What have “we” done with the image of Africa?

Photo by Zanele Muholi

What have “we” done with the image of Africa?

The very notion of Africa is a complex question and no other geo political space has been so highly contested. The idea of Africa has driven Europeans mad with greed and crazy with the desire to deliver both “benevolence” and “civilization”. Exploiting African resources or saving Africa from Africans has been an international concern for Europe’s enlightened classes throughout time. Denying the sutural relationship that European culture has with African cultures dates back through classical studies. The open theoretical wound, that the seat of civilization is located in Africa is a historical scab on the knees of Europe that keeps getting knocked off and won’t heal. If we then begin to think about African history, culture and politics as a series of ideological concerns then we enter into a most dangerous and contested arena, one that questions the very foundation of European civilization. It’s therefore increasingly clear that the invention of Africa or our understanding of Africa is implicitly linked to, and cannot be separated from the way we have been invited to see Africa, and since 1839 with the invention of photography the medium has played a crucial role in how Africa has been rendered for Western consumption.

The legacy of how Europe constructed the image Africa is still an ongoing academic exercise. The outstanding work we therefore need to do in this field is an analysis of the psychological state of those who framed Africa so negatively. Europe in a perverse self-obsessioned sense may have became deluded, ill or driven insane with what it imaged Africa to be. The result being that the historical encounter between these different cultures, rather than being seen as connected and part of the world’s story has left the European moral economy completely lacking and ethically bankrupt. Division and cultural hierarchy has been the dominant concern for European encounters with African culture.

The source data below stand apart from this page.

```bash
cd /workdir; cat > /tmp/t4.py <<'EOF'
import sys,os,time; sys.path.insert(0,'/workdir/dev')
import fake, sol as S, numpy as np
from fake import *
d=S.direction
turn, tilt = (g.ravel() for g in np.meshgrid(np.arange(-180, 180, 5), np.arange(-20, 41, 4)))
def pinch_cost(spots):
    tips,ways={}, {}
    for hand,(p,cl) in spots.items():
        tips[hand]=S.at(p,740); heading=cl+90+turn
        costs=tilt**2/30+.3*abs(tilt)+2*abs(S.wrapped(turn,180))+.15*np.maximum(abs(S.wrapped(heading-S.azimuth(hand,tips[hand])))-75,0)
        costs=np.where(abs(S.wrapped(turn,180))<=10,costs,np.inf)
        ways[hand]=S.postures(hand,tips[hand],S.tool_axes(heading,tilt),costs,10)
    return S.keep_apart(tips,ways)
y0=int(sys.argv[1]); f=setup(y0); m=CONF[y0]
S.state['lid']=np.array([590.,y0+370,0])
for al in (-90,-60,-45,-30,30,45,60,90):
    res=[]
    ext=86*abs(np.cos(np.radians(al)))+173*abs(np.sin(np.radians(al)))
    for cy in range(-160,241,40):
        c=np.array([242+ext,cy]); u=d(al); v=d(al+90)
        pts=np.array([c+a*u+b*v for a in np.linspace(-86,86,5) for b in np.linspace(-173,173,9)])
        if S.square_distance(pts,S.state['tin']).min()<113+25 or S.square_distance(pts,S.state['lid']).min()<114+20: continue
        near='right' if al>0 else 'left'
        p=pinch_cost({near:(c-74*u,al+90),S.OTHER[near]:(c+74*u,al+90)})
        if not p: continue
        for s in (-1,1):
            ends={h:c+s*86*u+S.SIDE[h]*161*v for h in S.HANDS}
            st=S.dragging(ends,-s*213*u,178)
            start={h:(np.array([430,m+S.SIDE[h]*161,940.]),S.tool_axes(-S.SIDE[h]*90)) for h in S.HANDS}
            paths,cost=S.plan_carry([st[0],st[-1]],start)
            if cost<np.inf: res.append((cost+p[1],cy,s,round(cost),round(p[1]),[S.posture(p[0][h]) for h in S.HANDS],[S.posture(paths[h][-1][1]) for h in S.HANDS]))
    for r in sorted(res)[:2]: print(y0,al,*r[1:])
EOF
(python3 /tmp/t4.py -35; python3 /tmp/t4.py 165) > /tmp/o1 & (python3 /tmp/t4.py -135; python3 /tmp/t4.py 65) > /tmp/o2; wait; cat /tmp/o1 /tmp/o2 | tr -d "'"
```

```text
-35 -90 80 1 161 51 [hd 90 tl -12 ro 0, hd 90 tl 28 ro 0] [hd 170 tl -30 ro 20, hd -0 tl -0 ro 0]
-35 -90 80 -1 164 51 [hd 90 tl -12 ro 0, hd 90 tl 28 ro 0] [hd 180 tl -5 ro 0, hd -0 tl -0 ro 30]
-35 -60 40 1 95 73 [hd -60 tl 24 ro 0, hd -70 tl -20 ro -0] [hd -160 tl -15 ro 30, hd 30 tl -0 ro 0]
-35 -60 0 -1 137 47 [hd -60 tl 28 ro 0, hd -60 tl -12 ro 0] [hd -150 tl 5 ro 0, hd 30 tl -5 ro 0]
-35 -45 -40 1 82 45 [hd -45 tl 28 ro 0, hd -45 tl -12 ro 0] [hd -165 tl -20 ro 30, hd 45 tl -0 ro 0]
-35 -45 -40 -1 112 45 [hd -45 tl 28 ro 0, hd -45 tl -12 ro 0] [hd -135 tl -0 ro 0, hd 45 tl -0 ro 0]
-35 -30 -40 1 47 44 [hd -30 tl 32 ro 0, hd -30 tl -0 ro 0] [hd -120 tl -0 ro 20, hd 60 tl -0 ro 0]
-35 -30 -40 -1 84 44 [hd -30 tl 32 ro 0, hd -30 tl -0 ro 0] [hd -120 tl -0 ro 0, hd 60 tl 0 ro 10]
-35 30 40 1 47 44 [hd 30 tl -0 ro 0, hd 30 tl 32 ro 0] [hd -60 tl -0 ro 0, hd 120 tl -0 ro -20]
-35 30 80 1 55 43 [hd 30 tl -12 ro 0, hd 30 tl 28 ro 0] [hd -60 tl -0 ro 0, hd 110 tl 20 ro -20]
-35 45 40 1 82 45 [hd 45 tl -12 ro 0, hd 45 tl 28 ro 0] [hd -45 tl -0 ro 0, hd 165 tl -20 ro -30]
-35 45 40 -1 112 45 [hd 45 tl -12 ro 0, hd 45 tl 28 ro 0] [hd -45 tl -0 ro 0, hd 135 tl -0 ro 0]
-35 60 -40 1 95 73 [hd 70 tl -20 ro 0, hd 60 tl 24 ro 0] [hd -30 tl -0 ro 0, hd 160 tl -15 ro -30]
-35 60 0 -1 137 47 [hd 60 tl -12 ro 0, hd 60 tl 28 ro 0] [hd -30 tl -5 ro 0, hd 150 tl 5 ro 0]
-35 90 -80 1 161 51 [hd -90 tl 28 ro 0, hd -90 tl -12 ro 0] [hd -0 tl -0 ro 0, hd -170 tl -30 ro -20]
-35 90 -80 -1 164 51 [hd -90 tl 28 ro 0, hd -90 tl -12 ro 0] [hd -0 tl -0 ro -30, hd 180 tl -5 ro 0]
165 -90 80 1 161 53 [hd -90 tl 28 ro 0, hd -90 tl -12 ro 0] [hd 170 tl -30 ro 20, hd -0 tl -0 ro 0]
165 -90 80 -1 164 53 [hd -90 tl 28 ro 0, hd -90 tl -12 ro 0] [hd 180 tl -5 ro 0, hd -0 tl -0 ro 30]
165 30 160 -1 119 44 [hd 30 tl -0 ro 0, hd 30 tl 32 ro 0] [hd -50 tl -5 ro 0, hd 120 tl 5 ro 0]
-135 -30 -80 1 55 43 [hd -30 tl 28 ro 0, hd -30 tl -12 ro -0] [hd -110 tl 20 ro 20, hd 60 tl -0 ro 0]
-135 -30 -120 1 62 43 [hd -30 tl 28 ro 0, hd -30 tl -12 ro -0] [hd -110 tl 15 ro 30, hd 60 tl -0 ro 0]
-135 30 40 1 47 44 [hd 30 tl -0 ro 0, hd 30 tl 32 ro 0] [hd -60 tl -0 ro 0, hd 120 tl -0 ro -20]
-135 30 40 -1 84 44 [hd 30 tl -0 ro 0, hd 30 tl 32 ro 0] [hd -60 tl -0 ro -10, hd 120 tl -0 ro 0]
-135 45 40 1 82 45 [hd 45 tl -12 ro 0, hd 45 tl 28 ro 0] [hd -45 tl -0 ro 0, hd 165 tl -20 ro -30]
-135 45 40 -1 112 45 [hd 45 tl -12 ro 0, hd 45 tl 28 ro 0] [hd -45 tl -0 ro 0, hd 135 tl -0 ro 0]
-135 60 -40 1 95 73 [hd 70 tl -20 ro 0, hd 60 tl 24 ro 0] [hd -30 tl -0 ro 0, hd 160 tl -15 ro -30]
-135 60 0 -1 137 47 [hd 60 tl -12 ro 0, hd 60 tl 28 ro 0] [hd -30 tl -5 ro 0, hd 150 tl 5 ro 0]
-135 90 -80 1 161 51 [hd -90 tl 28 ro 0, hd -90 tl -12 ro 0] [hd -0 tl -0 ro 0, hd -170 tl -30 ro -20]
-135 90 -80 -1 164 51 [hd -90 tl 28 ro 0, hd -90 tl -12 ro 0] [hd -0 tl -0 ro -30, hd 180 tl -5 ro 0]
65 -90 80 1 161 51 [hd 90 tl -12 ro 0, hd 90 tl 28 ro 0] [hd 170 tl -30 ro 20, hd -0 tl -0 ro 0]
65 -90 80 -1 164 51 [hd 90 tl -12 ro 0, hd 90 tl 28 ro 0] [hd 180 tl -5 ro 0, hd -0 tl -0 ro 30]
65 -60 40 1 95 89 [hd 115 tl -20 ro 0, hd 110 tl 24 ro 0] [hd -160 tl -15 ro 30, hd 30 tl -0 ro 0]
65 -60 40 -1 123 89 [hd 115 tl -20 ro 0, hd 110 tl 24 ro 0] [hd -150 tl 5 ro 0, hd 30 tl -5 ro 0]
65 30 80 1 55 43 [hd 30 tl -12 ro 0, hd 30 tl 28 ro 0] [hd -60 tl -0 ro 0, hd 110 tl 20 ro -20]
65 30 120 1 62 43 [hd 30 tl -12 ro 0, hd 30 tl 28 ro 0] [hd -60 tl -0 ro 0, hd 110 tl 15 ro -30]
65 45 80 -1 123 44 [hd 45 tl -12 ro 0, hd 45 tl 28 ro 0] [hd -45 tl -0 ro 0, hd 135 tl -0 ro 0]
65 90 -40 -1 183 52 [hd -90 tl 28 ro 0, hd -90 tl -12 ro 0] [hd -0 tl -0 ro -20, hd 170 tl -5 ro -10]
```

I therefore prefer to reject the notion of an African photography. What could it possibly signal and what is its purpose. I prefer to examine the conditions of image production within a wider sociopolitical context rather than the prism of western photographic history that is so clearly bent towards the European canon. I prefer to imagine a curatorial exercise for the future that addresses the visual aspects of Africa without the smog of Eurocentric judgment clouding its reception. The liberal European curatorial revisionist African exercise is burdened with its own history and ideological fault-lines, that have been forged by industrial and cultural violence that has over time looked away from the face of the “Other” and engaged a tragic scopic regime that has damned Africa to a meaningless set of contradictions and polarities. Africa is therefore a mirror/theatre in which the violence of Europe has been repetitively played out.

“When we discover that there are several cultures instead of just one and consequently at the time when we acknowledge the end of a sort of cultural monopoly, be it illusionary or real, we are threatened with the destruction by our own discovery. Suddenly it becomes possible that there are just others, that we ourselves are an “other” among others. All meaning and every goal having disappeared, it becomes possible to wander through civilizations as if through vestiges and ruins. The whole of mankind becomes a kind of imaginary museum: where shall we go this week-end-visit the Angkor ruins or take a stroll in the Trivoli of Copenhagen?” (1)

When we look at the photographic works of Zanele Muholi, Uche Okpa-Iroha and Saïdou Dicko what we see are not resolutions not great testimonies of truth, we are not being presented with liberal humanitarian photographic clichés. These photographs work because they offer us a mosaic of the world in which we are all connected. The photographers therefore represent an important voice that begins to disinvest the tragic African image bank that is so pervasive throughout European cultures. They collectively open another account for the way the image of Africa be presented.

Mark Sealy
Director of Autograph ABP
May 2010

(Paul Ricoeur History and Truth, trans. Charles A. Kelbley. Evanston: Northwestern University press. 1965. p.275)

Mark Sealy is the curator of Bamoko in Toronto, a showcase of the work of three of the hottest photographers from the most recent Rencontres de Bamako – one of the world’s premiere showcases of contemporary African photography.

Bamako in Toronto
Dates: June 3rd- August 2nd (12-5pm Daily)
Location: Gladstone Hotel (1214 Queen Street West); 3rd and 4th floor Galleries.
Opening Reception: June 3rd 7pm-9pm; Guest speaker Mark Sealy. RSVP chrissi@volcano.ca
Admission: FREE
Partners: Ryerson Gallery, Autograph ABP and Michael Stevenson Gallery, Cape Town.

~ by volcanotheatre on May 28, 2010.

2 Responses to “What have “we” done with the image of Africa?”

  1. Would like to see this exhibition. For some intersecting thoughts, check out my thoughts on “the new visuals of ‘Africa'” at http://www.david-campbell.org/2010/06/01/new-visuals-africa/

  2. Thanks for the link David. Great essay too. Certainly through the process of creating The Africa Trilogy all of the artists involved have come to agree with your final sentence:

    “If we appreciate how stereotypes have been produced and can be contested, we can, over time, achieve the re-visualization of ‘Africa’.”